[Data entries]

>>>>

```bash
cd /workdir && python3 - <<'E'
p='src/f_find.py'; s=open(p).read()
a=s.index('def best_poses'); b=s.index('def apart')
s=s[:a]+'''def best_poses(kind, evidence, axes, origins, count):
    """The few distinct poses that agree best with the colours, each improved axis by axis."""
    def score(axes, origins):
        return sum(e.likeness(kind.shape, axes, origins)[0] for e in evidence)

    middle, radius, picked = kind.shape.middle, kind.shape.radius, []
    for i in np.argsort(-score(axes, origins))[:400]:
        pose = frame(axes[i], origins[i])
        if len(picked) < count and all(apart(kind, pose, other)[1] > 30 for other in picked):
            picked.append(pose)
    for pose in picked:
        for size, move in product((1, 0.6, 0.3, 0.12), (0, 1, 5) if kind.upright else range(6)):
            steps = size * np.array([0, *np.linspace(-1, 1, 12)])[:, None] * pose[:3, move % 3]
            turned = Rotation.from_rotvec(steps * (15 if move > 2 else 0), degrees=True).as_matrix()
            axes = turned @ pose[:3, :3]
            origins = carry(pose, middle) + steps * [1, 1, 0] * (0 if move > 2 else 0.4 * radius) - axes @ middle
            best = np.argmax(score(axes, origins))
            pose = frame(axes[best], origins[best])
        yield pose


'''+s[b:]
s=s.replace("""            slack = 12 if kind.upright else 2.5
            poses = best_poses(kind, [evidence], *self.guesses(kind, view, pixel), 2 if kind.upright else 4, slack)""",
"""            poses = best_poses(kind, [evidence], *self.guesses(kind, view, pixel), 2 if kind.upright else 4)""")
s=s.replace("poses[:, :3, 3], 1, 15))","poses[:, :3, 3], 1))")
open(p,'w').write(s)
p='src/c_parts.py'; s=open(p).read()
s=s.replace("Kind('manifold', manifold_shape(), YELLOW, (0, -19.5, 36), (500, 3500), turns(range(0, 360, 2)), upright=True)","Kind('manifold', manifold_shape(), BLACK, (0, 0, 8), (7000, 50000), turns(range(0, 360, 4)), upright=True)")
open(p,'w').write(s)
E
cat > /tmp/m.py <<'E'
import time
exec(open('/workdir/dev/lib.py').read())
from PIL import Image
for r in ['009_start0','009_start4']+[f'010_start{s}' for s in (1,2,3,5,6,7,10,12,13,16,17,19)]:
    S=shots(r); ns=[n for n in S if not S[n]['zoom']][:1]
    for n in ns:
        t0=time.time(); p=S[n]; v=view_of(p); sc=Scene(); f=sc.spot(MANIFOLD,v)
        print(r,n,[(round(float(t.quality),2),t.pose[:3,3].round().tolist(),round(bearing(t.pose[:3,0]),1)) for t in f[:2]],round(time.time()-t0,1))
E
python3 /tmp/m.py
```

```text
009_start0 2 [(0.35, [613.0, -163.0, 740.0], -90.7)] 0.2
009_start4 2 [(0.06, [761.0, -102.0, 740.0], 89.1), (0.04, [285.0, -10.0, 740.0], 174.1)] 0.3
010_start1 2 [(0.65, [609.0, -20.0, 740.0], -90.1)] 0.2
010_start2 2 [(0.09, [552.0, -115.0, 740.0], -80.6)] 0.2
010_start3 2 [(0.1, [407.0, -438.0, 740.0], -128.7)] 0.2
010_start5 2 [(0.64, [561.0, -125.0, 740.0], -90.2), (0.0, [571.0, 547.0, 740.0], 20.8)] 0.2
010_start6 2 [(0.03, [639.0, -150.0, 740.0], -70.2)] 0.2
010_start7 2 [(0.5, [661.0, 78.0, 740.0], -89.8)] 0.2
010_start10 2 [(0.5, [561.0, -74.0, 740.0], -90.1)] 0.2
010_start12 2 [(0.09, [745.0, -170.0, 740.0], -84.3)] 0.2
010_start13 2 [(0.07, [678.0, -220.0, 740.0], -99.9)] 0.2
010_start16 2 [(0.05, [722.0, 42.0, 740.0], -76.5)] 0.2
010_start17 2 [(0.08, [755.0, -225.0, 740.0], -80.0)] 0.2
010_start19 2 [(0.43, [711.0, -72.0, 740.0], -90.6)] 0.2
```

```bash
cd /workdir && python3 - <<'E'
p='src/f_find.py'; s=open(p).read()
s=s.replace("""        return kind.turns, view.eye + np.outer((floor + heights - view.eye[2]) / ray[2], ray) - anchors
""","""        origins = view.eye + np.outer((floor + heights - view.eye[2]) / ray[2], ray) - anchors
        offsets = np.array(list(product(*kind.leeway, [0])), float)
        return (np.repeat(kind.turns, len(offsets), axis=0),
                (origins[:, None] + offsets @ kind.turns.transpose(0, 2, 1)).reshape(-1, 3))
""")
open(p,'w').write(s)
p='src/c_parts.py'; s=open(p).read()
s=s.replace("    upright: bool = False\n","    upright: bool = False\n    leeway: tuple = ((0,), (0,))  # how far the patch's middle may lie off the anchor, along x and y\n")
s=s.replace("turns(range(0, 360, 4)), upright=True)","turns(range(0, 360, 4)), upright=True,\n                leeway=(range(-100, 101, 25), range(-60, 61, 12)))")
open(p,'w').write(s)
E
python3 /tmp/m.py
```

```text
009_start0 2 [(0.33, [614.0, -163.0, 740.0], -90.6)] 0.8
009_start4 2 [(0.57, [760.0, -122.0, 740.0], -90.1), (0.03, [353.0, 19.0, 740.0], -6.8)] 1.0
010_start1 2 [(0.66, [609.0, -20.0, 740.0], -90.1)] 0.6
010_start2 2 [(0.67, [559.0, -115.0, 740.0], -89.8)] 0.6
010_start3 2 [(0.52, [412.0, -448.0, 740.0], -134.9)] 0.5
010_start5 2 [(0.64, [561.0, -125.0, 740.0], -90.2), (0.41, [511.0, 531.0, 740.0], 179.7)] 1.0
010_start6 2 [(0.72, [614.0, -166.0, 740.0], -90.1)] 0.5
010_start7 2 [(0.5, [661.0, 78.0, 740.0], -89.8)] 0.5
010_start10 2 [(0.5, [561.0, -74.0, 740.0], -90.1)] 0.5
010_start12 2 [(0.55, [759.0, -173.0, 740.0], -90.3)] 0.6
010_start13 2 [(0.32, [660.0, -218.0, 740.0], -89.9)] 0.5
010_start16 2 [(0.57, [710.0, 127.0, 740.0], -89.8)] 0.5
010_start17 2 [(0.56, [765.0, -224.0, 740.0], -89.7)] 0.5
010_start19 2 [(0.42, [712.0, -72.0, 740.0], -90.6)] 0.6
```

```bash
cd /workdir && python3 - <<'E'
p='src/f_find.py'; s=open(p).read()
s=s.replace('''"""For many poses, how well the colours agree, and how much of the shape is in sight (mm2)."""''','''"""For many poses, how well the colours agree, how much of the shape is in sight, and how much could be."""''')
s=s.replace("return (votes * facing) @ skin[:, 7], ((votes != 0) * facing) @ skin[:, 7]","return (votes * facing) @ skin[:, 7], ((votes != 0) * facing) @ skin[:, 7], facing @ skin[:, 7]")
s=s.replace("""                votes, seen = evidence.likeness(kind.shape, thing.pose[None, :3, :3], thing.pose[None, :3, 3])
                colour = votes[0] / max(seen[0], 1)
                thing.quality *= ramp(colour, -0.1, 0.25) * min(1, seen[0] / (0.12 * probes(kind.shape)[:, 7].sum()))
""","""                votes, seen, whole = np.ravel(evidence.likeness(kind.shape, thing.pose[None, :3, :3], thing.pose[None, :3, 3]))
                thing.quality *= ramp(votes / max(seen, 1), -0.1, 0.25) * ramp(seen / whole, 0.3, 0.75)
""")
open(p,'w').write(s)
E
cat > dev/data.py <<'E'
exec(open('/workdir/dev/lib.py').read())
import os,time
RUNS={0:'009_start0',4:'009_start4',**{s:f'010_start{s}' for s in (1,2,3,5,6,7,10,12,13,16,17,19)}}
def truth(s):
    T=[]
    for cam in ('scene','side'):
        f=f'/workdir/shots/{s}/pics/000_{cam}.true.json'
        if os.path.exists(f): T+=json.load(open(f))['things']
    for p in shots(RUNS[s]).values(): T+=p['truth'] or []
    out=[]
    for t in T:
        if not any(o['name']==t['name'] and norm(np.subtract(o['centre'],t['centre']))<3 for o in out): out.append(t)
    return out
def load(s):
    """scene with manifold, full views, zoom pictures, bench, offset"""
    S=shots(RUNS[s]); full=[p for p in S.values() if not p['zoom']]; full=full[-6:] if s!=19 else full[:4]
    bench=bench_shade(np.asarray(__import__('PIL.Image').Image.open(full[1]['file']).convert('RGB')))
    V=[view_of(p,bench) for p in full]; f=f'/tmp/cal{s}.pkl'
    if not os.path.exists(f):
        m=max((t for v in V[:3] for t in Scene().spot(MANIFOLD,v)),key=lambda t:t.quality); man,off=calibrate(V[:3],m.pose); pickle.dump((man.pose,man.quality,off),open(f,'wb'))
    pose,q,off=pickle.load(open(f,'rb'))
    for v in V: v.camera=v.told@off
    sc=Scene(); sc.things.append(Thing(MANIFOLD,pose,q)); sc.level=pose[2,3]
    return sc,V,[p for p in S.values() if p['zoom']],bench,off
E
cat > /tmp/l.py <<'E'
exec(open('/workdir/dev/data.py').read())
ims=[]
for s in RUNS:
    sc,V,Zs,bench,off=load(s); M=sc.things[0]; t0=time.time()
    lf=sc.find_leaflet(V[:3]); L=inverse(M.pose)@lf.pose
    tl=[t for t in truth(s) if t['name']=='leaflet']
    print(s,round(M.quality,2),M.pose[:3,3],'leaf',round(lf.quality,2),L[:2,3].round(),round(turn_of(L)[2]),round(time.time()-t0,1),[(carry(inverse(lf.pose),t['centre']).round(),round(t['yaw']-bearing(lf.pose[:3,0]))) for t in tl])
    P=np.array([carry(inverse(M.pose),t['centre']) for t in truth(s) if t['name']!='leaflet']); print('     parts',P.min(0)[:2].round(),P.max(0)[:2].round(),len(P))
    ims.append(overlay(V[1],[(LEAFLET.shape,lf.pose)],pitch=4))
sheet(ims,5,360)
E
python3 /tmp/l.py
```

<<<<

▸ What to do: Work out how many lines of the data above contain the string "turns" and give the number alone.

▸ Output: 5